Six months also happens to be the time elapsed between the death of Karen’s mum, author Lynne Wilding, in 2007, and her robust return in a dream visitation that was more like an alternative truth, or an untravelled path.

After battling ovarian cancer for three years, Lynne, 65, had looked frail at the end, but in Karen’s dream, ‘she just looked normal and really healthy’.

Karina

 

Lynne was leaning against the kitchen counter to chat as she’d often done in the evening after helping Karen with her two daughters while she and her husband worked. Karen recalls her mother said, ‘I don’t feel sick anymore. I’m really good.’ Then, keen to demonstrate her recovered health, she said, ‘Look what I can do,’ before walking through the wall and standing out in the backyard. She walked back into the kitchen through the wall and said to Karen, ‘How clever am I?’ Then she repeated,‘I’m not sick anymore, I feel really good.’

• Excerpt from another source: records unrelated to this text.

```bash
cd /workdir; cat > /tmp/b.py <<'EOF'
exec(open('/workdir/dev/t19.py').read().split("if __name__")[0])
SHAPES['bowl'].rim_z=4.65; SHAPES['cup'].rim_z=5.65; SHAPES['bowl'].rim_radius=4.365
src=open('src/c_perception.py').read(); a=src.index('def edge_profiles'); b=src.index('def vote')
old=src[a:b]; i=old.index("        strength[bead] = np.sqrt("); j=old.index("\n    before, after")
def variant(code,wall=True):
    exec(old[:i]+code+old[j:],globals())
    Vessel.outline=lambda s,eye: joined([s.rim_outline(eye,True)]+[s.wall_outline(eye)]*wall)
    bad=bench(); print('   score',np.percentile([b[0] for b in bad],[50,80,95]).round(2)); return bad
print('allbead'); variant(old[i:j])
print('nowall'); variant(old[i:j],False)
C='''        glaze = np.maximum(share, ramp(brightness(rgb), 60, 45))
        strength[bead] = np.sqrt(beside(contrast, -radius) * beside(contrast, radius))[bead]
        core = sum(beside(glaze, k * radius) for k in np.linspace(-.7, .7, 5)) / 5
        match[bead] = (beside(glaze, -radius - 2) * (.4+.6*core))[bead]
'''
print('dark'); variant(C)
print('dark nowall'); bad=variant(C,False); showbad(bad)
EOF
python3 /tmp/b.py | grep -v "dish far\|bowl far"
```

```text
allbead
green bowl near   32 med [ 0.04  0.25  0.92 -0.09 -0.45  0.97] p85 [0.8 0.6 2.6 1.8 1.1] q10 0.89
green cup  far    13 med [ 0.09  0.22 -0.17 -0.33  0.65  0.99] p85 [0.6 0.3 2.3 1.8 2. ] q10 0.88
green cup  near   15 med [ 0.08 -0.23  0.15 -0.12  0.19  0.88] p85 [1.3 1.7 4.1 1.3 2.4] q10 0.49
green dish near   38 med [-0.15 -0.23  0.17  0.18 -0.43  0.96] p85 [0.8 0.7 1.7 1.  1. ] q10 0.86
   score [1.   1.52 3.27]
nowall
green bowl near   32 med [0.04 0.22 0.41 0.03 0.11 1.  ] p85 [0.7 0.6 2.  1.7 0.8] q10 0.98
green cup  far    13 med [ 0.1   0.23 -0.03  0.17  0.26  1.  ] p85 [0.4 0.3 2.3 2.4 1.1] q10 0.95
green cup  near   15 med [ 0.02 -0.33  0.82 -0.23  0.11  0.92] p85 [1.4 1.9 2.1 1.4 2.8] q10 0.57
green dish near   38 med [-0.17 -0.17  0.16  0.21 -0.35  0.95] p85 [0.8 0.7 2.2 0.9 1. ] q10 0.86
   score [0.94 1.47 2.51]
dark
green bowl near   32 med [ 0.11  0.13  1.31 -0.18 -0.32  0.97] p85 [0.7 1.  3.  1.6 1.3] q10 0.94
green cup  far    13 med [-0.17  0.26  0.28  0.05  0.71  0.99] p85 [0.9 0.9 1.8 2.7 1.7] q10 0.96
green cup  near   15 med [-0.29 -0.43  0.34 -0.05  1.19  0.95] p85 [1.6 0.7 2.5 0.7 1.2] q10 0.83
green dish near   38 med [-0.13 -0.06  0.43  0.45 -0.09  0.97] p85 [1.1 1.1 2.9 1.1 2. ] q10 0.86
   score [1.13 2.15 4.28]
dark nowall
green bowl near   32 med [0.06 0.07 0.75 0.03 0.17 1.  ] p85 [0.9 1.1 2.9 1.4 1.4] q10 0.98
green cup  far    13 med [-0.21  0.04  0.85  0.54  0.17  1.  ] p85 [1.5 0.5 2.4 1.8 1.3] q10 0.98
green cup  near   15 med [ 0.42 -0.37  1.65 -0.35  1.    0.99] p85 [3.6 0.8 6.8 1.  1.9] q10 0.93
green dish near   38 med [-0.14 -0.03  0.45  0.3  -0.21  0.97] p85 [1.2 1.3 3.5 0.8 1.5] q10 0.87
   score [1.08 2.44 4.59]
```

Karen woke up sobbing with happiness and relief and was drawn to go downstairs, where, inexplicably, a delicious aroma filled the rooms. ‘The house smelt like cookies!’ marvels Karen, whose Mum had never been a keen baker. ‘It didn’t make sense to me at the time but it was a really strong smell.’ Was Lynne speaking in the language of scents, letting her grieving daughter know that everything is sweet – that she’s home? One thing is certain: ‘I felt a lot lighter after that,’ says Karen. ‘I thought that was probably her way of telling me that she’s good, that she’s okay.’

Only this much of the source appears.